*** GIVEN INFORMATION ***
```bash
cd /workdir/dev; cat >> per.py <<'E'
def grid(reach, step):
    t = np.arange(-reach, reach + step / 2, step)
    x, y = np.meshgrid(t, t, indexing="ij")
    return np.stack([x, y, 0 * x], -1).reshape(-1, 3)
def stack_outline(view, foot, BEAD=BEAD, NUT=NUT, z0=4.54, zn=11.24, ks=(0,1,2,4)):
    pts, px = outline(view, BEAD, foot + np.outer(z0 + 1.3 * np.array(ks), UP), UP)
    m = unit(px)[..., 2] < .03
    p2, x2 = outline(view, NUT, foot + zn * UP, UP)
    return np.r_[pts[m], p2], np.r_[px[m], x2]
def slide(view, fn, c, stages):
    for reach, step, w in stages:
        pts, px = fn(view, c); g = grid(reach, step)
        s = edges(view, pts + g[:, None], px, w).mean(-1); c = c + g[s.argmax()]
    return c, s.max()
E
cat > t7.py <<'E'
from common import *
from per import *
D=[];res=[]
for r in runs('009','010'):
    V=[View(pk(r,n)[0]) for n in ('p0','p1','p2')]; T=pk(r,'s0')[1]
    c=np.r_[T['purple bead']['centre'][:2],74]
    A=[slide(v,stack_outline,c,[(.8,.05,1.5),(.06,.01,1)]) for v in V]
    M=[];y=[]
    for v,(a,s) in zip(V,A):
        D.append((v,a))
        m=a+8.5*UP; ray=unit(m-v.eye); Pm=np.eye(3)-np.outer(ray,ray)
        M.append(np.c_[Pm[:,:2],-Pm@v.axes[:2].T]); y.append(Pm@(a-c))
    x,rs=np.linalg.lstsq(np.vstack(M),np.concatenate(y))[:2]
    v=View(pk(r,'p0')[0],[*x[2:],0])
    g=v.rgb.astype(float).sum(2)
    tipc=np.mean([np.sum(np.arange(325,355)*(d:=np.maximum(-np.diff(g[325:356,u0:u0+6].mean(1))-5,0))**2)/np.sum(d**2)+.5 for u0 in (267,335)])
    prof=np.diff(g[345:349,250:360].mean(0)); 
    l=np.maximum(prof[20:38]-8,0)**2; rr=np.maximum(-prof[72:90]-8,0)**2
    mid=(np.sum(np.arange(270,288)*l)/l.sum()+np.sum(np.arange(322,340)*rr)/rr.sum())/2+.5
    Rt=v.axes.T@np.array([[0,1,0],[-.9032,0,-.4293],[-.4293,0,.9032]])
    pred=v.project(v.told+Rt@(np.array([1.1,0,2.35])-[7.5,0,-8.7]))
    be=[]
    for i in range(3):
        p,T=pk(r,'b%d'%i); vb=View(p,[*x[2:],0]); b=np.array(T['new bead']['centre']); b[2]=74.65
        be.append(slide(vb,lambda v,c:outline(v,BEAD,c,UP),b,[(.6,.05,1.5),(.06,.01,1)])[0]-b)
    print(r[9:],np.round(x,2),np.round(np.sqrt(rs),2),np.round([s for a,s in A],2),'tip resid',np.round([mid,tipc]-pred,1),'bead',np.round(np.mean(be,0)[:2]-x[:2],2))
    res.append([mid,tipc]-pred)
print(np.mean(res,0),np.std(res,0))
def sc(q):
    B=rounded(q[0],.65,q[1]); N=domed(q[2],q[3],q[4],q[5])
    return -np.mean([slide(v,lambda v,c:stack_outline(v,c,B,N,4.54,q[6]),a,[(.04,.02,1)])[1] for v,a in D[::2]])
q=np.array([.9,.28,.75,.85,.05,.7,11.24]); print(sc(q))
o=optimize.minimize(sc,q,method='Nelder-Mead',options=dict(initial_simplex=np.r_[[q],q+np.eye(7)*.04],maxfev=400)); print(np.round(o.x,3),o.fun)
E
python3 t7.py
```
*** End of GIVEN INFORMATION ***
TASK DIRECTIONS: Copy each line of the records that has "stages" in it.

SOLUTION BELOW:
def slide(view, fn, c, stages):
    for reach, step, w in stages:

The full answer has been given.